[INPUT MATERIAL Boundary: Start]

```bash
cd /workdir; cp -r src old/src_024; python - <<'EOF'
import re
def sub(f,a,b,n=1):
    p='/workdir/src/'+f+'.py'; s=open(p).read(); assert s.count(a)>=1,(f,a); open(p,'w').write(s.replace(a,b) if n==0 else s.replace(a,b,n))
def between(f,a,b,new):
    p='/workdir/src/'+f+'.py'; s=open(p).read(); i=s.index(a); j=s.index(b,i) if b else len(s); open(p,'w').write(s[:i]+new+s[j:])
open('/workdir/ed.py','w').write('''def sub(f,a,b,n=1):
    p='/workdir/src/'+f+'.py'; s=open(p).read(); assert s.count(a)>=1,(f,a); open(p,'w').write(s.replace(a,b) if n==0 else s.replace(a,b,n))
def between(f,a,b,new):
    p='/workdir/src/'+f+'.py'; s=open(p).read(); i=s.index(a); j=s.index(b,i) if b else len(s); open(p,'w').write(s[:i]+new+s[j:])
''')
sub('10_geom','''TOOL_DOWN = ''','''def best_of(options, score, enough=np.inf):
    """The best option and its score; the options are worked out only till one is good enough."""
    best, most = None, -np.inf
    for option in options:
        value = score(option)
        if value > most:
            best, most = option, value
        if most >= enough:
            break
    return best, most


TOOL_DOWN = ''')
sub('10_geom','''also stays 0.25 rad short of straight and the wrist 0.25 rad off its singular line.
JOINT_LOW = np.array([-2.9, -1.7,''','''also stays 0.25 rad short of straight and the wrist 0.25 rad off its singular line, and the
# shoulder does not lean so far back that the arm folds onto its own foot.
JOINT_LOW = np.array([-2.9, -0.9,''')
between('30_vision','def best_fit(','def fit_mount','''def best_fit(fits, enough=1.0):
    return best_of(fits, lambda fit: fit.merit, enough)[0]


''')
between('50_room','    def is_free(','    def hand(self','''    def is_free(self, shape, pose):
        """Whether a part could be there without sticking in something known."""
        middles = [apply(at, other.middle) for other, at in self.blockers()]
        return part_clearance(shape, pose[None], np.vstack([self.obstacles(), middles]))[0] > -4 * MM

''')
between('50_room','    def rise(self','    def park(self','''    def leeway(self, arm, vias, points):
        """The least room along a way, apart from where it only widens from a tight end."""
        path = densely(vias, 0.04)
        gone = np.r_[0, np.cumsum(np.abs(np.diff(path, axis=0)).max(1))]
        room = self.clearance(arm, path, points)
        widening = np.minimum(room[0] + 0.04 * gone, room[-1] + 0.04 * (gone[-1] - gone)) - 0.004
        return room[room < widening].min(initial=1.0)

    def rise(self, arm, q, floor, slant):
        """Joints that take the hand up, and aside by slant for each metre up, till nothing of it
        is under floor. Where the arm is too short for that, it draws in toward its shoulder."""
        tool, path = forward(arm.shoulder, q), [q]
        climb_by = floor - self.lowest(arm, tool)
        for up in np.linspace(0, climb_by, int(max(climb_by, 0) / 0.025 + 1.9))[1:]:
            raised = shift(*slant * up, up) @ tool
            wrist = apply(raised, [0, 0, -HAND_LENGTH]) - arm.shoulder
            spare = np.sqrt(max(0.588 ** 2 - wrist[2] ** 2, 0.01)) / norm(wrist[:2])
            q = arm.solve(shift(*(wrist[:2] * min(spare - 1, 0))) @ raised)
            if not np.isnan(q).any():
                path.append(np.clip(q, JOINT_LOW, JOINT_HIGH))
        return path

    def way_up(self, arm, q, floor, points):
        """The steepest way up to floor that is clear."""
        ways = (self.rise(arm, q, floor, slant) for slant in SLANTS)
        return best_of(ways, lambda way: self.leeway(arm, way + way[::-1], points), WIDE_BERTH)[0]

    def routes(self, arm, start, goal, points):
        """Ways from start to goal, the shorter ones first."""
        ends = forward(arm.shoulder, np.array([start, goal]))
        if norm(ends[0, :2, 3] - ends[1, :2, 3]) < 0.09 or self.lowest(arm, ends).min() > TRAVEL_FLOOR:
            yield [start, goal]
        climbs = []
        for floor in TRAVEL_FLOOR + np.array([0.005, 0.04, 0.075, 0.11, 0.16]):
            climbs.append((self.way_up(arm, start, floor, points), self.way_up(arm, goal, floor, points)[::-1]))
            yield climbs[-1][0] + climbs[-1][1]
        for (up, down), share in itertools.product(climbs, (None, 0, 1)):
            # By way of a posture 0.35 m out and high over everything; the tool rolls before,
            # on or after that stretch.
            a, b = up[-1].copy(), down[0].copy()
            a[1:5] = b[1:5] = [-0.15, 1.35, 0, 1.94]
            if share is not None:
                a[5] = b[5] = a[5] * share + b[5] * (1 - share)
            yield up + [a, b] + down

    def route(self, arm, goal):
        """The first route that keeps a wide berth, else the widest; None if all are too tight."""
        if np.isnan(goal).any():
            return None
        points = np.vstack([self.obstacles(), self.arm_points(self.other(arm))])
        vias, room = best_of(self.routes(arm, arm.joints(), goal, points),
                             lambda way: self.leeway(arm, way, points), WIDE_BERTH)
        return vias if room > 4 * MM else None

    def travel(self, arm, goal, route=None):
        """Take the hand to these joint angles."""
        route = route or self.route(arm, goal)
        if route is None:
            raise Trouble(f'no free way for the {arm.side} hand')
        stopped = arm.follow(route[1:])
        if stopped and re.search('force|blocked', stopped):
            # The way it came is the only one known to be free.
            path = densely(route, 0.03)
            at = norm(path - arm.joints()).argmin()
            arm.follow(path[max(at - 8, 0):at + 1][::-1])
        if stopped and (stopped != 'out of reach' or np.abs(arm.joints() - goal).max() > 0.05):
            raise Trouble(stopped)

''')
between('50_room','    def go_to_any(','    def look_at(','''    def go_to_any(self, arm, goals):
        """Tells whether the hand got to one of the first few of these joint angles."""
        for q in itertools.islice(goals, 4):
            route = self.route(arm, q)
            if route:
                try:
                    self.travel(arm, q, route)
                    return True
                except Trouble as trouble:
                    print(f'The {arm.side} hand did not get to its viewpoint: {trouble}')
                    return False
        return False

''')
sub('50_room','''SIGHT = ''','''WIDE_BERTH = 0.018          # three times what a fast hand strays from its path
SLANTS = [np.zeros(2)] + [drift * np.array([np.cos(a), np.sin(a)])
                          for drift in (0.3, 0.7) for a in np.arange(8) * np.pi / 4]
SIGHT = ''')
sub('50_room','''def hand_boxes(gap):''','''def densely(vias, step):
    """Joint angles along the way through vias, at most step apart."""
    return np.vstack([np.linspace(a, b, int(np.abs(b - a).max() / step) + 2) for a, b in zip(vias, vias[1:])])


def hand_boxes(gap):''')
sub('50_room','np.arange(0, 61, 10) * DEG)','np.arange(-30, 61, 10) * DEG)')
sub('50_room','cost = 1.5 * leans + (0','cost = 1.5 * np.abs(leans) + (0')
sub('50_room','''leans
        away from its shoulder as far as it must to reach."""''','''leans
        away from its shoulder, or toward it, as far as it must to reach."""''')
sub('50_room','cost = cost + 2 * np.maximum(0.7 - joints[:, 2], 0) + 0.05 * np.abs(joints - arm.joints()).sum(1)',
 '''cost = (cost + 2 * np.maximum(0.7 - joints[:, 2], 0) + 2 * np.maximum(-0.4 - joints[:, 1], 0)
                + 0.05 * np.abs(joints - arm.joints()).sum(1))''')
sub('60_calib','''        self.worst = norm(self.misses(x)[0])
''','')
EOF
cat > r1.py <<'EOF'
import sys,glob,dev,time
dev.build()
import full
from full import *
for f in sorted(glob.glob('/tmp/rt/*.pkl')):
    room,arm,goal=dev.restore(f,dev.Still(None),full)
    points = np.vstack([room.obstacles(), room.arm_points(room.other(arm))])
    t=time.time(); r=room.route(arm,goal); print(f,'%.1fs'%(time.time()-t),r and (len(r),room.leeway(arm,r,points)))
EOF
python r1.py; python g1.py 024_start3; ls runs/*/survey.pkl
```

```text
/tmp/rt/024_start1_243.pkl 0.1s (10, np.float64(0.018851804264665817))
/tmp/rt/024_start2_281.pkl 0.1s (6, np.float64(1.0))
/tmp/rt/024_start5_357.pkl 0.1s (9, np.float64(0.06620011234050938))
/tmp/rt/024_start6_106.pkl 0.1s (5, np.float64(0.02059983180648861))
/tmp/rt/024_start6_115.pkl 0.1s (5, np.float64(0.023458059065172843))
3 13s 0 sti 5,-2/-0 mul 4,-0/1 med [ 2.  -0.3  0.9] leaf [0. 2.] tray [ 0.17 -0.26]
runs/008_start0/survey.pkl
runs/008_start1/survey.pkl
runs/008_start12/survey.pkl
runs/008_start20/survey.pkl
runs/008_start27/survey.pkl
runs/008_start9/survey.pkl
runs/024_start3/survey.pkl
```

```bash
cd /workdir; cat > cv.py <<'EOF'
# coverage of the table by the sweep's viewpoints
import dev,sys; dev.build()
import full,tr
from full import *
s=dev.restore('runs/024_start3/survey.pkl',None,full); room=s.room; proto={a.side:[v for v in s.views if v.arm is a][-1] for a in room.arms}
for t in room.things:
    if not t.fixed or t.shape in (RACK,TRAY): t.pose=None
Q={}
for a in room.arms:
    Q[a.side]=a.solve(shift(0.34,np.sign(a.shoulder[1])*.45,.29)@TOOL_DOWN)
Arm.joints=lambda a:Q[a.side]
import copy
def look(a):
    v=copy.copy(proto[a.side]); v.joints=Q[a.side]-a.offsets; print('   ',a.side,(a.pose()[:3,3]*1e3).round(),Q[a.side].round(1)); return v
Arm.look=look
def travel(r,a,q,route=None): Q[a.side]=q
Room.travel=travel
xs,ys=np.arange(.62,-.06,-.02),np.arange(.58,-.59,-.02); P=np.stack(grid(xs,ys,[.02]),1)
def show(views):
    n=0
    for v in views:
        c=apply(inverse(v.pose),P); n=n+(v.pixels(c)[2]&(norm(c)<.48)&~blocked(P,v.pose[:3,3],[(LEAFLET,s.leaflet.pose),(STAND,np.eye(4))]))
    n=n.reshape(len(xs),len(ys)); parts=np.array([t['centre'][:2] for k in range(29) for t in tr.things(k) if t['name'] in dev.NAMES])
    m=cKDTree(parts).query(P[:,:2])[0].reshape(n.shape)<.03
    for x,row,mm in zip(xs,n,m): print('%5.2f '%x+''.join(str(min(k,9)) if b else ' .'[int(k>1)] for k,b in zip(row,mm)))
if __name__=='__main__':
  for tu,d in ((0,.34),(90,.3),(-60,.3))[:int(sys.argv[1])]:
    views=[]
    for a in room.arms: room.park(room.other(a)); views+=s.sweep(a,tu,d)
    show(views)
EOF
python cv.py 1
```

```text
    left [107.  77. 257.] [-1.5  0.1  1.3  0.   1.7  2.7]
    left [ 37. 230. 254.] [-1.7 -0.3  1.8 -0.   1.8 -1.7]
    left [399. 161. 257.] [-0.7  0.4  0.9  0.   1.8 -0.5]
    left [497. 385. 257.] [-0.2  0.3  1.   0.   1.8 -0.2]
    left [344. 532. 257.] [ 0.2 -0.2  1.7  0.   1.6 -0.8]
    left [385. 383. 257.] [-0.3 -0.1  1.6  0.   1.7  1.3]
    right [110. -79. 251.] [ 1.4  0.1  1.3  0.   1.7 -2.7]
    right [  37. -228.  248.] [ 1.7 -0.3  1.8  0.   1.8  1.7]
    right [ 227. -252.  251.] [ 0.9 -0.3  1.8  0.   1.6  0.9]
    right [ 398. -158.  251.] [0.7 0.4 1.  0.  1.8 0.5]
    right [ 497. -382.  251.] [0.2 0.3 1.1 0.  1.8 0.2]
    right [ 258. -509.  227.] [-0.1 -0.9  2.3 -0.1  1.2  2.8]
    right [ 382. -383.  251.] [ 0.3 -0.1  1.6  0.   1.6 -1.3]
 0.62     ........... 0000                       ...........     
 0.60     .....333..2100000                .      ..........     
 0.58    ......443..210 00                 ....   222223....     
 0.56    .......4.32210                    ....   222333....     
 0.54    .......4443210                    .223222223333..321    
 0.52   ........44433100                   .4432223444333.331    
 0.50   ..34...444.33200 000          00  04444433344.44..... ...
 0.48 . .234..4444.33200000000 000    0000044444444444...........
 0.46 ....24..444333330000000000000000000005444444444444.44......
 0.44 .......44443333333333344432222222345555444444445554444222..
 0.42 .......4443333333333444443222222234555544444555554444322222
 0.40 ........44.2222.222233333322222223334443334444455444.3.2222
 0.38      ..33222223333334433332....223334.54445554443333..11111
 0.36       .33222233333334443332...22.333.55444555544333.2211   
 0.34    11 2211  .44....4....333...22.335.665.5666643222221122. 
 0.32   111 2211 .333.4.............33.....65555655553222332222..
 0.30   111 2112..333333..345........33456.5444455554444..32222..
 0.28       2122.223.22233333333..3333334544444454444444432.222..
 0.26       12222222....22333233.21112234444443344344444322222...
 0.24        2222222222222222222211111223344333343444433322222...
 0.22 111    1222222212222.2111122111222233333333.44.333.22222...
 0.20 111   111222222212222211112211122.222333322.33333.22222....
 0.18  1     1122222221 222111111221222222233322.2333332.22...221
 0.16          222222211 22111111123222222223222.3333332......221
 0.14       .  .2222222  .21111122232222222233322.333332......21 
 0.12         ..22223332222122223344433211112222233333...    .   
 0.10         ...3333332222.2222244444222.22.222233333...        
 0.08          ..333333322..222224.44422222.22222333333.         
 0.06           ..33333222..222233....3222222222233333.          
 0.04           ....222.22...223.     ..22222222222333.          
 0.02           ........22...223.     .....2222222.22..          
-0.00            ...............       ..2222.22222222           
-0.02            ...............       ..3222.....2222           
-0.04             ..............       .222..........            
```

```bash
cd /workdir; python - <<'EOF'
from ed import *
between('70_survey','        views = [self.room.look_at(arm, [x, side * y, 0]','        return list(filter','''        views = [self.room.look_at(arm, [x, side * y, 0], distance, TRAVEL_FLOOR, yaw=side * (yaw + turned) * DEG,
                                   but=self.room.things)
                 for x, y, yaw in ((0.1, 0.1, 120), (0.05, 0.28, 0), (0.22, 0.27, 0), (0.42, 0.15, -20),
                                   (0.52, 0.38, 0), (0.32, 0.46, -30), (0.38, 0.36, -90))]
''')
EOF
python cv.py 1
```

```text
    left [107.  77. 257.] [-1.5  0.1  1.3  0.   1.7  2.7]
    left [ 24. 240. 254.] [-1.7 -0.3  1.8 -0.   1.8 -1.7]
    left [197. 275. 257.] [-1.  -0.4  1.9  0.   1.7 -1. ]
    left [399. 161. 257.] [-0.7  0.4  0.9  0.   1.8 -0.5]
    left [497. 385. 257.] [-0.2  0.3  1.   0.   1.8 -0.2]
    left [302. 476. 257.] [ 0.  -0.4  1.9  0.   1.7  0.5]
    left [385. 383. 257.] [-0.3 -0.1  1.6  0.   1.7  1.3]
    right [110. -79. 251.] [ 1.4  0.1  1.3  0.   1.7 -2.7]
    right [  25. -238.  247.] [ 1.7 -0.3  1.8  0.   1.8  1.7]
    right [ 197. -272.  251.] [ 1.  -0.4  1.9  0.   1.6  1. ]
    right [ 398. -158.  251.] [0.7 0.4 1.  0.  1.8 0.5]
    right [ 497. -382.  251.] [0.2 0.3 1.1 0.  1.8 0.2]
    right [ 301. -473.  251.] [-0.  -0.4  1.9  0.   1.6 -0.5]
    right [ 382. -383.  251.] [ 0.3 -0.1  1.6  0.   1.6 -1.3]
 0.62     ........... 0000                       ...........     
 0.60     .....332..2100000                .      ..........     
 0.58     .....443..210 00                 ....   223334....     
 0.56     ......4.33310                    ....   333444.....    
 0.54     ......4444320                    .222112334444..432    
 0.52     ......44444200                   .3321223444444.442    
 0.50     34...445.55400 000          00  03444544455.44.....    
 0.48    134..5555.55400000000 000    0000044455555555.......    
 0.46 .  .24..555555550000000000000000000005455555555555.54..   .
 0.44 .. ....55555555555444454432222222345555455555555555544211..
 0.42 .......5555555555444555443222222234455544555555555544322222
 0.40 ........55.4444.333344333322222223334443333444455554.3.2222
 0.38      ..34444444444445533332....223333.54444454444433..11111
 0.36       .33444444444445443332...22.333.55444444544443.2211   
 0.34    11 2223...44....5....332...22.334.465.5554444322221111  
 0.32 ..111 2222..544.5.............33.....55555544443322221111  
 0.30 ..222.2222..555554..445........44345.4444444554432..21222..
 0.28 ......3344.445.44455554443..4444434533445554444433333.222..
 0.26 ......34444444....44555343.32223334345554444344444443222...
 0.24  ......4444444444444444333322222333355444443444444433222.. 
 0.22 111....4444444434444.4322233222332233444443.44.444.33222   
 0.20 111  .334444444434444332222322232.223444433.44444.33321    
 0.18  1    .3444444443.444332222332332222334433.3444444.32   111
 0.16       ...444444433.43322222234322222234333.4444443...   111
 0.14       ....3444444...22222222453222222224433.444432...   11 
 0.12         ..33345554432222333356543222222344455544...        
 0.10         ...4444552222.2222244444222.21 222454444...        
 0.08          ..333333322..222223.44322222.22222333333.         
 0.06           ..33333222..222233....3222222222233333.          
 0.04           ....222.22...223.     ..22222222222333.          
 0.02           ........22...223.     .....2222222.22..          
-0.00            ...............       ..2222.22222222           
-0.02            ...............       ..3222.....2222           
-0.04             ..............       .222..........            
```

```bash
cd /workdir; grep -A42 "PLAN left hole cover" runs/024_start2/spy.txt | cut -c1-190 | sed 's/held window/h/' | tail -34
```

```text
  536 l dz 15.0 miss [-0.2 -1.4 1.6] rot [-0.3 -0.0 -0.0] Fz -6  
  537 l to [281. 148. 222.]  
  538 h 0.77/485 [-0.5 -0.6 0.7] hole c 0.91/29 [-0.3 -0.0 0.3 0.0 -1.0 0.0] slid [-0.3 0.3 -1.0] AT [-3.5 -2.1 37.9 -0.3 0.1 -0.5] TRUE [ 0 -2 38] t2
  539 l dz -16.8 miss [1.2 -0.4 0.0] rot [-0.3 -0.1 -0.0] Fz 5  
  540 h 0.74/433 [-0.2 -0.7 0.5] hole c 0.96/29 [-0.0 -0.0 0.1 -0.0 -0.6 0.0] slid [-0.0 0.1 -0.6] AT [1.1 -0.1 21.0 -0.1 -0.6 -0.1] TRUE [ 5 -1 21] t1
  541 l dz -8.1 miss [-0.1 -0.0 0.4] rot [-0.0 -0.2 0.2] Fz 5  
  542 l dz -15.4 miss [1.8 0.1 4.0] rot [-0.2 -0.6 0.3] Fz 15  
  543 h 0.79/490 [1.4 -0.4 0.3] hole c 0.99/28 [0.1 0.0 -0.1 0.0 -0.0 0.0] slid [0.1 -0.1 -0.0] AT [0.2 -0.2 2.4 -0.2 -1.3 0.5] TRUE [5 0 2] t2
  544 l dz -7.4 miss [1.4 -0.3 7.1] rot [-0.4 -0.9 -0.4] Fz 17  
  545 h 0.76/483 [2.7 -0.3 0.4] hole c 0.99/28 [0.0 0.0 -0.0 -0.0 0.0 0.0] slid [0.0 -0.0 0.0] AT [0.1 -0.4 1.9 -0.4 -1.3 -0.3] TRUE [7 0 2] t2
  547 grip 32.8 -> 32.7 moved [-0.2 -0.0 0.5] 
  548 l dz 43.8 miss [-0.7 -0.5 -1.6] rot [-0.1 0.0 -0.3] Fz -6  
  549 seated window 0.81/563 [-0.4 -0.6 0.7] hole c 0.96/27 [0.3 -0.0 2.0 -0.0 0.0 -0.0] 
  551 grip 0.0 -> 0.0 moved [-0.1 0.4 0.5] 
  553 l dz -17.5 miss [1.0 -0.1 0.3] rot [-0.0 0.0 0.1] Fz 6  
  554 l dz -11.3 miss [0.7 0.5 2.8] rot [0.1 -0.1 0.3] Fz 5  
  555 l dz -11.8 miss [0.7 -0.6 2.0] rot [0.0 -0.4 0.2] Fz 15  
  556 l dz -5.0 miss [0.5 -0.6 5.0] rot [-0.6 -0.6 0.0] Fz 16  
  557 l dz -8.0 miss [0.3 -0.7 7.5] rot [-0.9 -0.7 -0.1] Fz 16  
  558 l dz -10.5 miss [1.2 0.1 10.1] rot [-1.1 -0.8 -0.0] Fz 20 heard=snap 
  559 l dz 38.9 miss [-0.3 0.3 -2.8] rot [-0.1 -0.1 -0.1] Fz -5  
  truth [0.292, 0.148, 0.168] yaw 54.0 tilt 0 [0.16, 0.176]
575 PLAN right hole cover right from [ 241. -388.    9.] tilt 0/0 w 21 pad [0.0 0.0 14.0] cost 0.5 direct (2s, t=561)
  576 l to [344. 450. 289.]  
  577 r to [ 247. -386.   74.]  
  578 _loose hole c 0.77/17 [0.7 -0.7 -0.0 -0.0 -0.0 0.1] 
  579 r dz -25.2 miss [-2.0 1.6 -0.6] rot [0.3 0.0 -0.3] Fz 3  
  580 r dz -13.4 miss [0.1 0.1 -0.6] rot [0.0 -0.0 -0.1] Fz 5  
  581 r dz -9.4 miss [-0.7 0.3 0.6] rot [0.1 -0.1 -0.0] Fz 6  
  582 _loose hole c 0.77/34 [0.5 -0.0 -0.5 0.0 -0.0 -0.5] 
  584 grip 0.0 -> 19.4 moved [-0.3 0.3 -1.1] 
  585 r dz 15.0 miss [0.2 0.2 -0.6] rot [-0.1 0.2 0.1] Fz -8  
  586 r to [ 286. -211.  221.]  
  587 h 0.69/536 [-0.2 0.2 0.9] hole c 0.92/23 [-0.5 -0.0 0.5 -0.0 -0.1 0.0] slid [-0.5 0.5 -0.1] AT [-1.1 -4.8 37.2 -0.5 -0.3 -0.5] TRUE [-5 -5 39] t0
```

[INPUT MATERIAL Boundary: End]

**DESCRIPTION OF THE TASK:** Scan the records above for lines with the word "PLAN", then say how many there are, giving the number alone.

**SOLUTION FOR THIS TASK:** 2